I’m going to end with one little thing. There’s a council — a city councilman in New York City. I forgot his name, forgive me, but you could YouTube a clip of him. Again, I come in ill prepared today a little bit. It’s a city councilman that it just touched my heart. He created this organization, in addition to being city councilman, to help children in the poor neighborhoods not to get involved in crime and to do a good deed. He spoke at a dinner, at this organization’s dinner when he inaugurated it. He got up and said where do I come up with this? Well, his brother died in a shooting that’s why he did it. He did it in his brother’s memory.
He said where did I come up with this? He said, I’ll tell you. My brother and I lived on Eastern Parkway and when we were children playing, on a Saturday morning, there was this old rabbi that would walk down the street and walk by us and say good morning. Sometimes when he would walk by us we were fighting and he would stop and say the energy that you spend on fighting could be spent on something good. Why don’t you do something good with that energy and you’ll change the world because the world gets changed by one good deed at a time.
Then, one day he was walking down the street and it was a weekday, in the summer, and he came by us and he handed us a dollar. Each one. He said I’m giving it to you not for you; I’m giving it to you to help a third person. The Rebbe looked at them and said that third person becomes part of your life, becomes part of my life and one good deed and now three people are connected. Just keep on doing this, the Rebbe said, and overtime you’re going to change people. You will have changed lives.
He said I was an eight-year-old kid. I was so touched by this man that when over the years I said to myself one good deed can change this world and I became a politician through it.
The Rebbe’s view and the Rebbe’s vision of touching the soul and a soul touches another soul and it just doesn’t stop was a touch that was unbelievable and he had a vision of changing the world. He, to a certain degree, stood there and preached it. Preached it in a way that I don’t know of one person who has ever built an empire the way he built it and he didn’t even attempt to. He had no idea. He wanted no part of anybody’s organizations. He wanted no part of anybody’s — he just wanted to be able to do good for people and when I moved out here, he just looked at me and said just do good. He says you’ll buy property, you’ll buy; you won’t buy, you won’t buy. He wasn’t interested in the whole thing. He was just simply interested get out, into Lexington and do good and if I can be of help when you’re doing it, I will be a help, I will be supportive.
It wasn’t his intent that it’s somehow connected back to a central office that has the authority over anybody. It was independency, of just simply the idea of people doing good.

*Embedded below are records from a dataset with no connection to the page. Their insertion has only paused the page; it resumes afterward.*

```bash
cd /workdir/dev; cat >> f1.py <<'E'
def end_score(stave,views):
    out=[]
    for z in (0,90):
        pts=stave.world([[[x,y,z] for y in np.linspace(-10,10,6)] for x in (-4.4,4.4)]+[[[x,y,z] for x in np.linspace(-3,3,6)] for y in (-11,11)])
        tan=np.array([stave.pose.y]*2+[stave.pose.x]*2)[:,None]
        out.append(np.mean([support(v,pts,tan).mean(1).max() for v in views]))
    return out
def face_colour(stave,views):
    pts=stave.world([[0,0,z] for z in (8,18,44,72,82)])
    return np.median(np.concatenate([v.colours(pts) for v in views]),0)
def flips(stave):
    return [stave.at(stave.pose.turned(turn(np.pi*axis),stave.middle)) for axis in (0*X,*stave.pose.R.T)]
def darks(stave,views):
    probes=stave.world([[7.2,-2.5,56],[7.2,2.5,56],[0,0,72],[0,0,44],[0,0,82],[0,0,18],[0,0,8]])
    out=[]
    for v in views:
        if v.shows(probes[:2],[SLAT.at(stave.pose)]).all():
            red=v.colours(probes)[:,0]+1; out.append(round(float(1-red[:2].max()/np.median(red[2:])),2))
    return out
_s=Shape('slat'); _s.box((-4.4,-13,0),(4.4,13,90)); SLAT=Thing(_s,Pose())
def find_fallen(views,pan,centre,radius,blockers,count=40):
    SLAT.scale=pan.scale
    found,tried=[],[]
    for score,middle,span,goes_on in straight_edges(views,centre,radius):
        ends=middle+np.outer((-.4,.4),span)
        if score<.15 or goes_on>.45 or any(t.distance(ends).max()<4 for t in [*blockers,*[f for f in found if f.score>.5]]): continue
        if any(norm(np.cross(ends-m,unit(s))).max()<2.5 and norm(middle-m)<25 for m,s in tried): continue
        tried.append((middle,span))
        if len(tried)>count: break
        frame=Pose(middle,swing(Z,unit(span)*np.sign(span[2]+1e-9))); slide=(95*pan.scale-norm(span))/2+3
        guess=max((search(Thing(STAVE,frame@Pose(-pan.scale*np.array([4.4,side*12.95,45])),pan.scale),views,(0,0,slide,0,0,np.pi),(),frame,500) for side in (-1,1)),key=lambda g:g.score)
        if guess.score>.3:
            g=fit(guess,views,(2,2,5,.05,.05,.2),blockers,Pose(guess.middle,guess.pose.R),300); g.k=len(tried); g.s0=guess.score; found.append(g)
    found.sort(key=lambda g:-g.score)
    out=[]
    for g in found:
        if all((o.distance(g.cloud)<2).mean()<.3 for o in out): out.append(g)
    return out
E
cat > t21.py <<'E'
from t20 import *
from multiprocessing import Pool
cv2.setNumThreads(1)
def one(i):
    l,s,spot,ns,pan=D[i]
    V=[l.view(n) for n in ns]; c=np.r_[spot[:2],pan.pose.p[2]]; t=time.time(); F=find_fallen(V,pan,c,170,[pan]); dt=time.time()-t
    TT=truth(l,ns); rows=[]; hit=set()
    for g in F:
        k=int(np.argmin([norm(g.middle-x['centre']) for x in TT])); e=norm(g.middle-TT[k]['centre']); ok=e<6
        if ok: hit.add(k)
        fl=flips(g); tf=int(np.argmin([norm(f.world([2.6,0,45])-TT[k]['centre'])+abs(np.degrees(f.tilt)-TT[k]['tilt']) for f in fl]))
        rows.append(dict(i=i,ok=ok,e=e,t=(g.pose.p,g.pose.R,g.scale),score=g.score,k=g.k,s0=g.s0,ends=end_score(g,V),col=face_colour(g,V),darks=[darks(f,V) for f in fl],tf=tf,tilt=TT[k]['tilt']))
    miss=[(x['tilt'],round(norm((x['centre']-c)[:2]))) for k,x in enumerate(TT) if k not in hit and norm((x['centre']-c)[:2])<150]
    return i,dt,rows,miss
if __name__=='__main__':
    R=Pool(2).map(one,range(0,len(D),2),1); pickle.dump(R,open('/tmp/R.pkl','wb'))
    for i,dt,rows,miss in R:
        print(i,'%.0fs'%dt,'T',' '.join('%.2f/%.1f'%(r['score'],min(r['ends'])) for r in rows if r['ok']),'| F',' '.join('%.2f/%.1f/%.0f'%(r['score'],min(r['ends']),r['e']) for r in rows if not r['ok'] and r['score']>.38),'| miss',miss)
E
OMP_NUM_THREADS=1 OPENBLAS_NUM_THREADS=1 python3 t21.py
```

It’s for that reason, I open up this whole thing of original souls that had that ability to reshape the world in their simple message, but somehow or another they had the ability to touch people beyond the average. It’s a conversation to be had and the history will tell us, at the end of the day, like history tells us about the Alter Rebbe, 250 years later, that he was right. That this is revolutionized Judaism. It’s going to be a new heaven.
Or, like King David. That yeah, Jerusalem’s going to take hold. It’s going to become the capital. It’s real. Or, like Moses. That yeah, the ritualistic system in Judaism is going to take over. Or, like Jacob. That we’re not going to be a tribe. We’re going to be a nation.
These are original souls that changes history.